Fiestas y momentos en que el pueblo cambia de ritmo
En agosto llegan las fiestas dedicadas a la Virgen de la Asunción. Durante esos días el ambiente cambia bastante: música en la calle, actos populares y procesiones donde participa buena parte del pueblo.
Uno de los momentos que más suele comentarse es lo que aquí llaman la mojiganga, un desfile con disfraces y bastante sentido del humor. Es de esas tradiciones que entiendes mejor viéndolas que leyéndolas.
En septiembre, cuando llega la vendimia, también hay actividades relacionadas con el vino y la cosecha. Y en Navidad el pueblo recupera un ambiente muy familiar, con belenes y celebraciones religiosas todavía bastante presentes.
Cuándo acercarse
Sinarcas se puede visitar en cualquier momento, pero cada estación cambia bastante el paisaje.
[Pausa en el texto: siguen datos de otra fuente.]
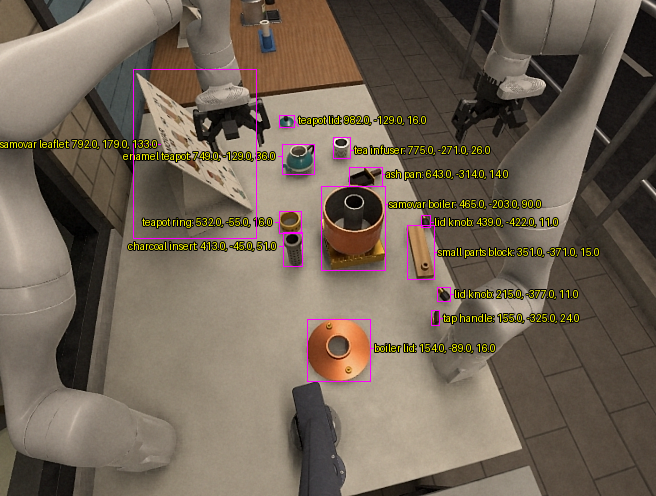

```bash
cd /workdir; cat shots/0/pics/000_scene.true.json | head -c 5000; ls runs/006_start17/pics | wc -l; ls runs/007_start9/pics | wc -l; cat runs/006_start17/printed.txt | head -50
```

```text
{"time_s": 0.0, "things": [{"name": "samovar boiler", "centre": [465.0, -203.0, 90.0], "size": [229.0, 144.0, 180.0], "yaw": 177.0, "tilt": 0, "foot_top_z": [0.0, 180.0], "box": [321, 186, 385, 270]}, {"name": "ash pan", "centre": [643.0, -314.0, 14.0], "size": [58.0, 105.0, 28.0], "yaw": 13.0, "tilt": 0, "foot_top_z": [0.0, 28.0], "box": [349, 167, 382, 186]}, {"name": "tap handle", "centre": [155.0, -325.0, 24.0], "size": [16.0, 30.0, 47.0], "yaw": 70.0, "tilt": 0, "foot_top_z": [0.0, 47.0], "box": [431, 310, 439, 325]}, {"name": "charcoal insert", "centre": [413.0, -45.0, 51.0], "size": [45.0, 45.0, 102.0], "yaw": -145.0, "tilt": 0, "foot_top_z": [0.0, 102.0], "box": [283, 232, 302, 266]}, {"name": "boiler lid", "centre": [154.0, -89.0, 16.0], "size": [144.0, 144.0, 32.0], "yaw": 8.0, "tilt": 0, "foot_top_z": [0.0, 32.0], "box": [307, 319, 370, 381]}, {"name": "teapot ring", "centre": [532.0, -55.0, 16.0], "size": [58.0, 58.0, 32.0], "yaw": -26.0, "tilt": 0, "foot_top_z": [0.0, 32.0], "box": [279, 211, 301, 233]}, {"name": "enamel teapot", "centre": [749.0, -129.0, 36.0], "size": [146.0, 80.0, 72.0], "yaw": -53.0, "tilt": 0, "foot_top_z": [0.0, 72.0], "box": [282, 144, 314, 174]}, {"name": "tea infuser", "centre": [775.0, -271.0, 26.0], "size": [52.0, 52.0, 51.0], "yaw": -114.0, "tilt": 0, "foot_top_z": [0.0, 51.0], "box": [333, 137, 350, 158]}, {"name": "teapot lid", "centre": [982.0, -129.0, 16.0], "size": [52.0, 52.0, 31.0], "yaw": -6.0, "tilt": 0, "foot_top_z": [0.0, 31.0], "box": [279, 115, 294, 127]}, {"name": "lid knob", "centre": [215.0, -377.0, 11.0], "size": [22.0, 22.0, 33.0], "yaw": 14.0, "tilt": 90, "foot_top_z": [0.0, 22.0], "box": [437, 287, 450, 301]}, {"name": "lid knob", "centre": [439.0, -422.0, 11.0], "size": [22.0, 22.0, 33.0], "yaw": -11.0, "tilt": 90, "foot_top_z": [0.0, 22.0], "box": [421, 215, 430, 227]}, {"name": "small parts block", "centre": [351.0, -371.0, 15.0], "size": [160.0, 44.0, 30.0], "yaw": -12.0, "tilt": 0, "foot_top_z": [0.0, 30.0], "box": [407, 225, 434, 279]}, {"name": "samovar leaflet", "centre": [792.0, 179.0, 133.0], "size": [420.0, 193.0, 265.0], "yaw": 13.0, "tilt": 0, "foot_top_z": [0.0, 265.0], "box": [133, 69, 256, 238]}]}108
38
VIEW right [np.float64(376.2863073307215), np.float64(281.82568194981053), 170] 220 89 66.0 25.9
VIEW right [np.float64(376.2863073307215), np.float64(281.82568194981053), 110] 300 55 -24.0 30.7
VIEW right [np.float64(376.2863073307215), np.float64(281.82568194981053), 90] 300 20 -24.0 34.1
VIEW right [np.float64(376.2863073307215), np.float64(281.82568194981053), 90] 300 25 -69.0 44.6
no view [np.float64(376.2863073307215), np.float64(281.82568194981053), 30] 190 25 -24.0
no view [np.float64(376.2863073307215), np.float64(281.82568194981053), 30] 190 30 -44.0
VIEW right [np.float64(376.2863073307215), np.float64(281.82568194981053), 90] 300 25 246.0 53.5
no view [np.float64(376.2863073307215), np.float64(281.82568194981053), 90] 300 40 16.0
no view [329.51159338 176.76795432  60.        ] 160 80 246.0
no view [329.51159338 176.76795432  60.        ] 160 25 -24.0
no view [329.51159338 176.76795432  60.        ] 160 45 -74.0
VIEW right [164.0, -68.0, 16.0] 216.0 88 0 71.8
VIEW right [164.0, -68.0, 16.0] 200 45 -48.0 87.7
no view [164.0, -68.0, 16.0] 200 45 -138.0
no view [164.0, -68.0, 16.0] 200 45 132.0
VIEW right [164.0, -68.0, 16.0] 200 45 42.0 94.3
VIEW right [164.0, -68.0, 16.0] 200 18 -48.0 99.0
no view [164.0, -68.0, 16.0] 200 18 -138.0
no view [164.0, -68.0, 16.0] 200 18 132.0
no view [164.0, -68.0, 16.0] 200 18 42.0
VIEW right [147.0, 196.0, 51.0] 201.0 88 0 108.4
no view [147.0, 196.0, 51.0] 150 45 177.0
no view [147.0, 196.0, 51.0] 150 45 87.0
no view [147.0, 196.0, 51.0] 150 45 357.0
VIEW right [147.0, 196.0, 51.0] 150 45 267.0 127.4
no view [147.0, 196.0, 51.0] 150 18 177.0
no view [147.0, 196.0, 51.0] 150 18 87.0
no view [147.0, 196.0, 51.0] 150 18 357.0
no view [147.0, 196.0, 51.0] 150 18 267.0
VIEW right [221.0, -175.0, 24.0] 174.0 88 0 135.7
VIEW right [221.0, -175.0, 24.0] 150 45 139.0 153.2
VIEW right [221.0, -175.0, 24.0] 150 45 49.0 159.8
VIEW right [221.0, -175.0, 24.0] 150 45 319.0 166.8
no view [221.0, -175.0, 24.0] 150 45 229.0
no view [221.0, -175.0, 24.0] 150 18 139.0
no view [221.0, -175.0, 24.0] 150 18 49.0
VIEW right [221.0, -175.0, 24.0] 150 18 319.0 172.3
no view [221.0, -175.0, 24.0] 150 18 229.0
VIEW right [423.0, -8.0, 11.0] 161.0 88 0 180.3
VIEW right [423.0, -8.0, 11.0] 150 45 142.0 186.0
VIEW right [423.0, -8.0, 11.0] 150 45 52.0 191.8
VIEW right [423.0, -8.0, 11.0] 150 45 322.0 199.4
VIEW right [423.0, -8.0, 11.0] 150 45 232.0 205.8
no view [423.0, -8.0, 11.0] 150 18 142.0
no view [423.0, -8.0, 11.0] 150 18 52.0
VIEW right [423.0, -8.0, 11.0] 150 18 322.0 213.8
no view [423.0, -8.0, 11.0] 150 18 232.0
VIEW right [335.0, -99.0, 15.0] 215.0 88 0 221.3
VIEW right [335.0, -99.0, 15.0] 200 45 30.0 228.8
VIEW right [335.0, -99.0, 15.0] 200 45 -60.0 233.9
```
La primavera trae los campos más verdes después del invierno. El verano, gracias a la altitud, suele ser algo más llevadero que en otras zonas valencianas. En otoño las viñas y los montes cambian de color y el ambiente se vuelve más tranquilo. Y el invierno tiene ese aire de pueblo recogido donde la vida pasa más puertas adentro.
No es un lugar de grandes atracciones ni de planes constantes. Más bien es ese tipo de sitio al que vienes a bajar el ritmo un rato, caminar por el campo y entender cómo sigue funcionando un pueblo agrícola del interior valenciano. Si vienes con esa idea, Sinarcas encaja bastante bien.